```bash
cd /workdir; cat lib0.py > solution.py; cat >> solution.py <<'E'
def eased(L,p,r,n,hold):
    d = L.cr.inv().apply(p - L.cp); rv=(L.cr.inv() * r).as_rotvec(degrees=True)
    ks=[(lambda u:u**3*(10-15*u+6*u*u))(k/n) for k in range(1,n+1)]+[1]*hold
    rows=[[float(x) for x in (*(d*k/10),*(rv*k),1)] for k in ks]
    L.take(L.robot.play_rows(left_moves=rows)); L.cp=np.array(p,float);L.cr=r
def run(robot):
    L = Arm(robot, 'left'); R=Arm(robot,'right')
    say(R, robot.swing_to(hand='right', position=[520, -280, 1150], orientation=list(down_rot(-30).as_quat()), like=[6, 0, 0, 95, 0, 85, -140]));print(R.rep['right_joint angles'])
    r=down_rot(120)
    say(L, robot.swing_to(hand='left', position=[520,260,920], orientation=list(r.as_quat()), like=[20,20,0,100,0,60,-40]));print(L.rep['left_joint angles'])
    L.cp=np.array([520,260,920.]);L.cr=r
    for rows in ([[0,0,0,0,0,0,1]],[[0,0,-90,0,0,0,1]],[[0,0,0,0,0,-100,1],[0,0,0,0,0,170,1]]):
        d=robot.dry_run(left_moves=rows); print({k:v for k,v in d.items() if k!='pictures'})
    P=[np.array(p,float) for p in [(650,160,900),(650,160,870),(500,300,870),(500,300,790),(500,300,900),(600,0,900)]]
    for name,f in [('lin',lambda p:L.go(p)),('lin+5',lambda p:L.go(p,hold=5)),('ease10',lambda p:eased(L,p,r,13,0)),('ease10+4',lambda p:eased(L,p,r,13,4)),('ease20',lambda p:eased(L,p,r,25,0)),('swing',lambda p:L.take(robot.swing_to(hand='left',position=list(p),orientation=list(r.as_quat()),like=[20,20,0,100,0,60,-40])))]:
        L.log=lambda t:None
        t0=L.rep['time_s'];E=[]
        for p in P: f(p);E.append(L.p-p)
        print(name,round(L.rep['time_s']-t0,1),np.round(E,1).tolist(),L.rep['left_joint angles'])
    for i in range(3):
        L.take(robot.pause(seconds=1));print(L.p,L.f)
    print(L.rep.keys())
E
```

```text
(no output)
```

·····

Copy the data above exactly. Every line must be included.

```bash
cd /workdir; cat lib0.py > solution.py; cat >> solution.py <<'E'
def eased(L,p,r,n,hold):
    d = L.cr.inv().apply(p - L.cp); rv=(L.cr.inv() * r).as_rotvec(degrees=True)
    ks=[(lambda u:u**3*(10-15*u+6*u*u))(k/n) for k in range(1,n+1)]+[1]*hold
    rows=[[float(x) for x in (*(d*k/10),*(rv*k),1)] for k in ks]
    L.take(L.robot.play_rows(left_moves=rows)); L.cp=np.array(p,float);L.cr=r
def run(robot):
    L = Arm(robot, 'left'); R=Arm(robot,'right')
    say(R, robot.swing_to(hand='right', position=[520, -280, 1150], orientation=list(down_rot(-30).as_quat()), like=[6, 0, 0, 95, 0, 85, -140]));print(R.rep['right_joint angles'])
    r=down_rot(120)
    say(L, robot.swing_to(hand='left', position=[520,260,920], orientation=list(r.as_quat()), like=[20,20,0,100,0,60,-40]));print(L.rep['left_joint angles'])
    L.cp=np.array([520,260,920.]);L.cr=r
    for rows in ([[0,0,0,0,0,0,1]],[[0,0,-90,0,0,0,1]],[[0,0,0,0,0,-100,1],[0,0,0,0,0,170,1]]):
        d=robot.dry_run(left_moves=rows); print({k:v for k,v in d.items() if k!='pictures'})
    P=[np.array(p,float) for p in [(650,160,900),(650,160,870),(500,300,870),(500,300,790),(500,300,900),(600,0,900)]]
    for name,f in [('lin',lambda p:L.go(p)),('lin+5',lambda p:L.go(p,hold=5)),('ease10',lambda p:eased(L,p,r,13,0)),('ease10+4',lambda p:eased(L,p,r,13,4)),('ease20',lambda p:eased(L,p,r,25,0)),('swing',lambda p:L.take(robot.swing_to(hand='left',position=list(p),orientation=list(r.as_quat()),like=[20,20,0,100,0,60,-40])))]:
        L.log=lambda t:None
        t0=L.rep['time_s'];E=[]
        for p in P: f(p);E.append(L.p-p)
        print(name,round(L.rep['time_s']-t0,1),np.round(E,1).tolist(),L.rep['left_joint angles'])
    for i in range(3):
        L.take(robot.pause(seconds=1));print(L.p,L.f)
    print(L.rep.keys())
E
```

```text
(no output)
```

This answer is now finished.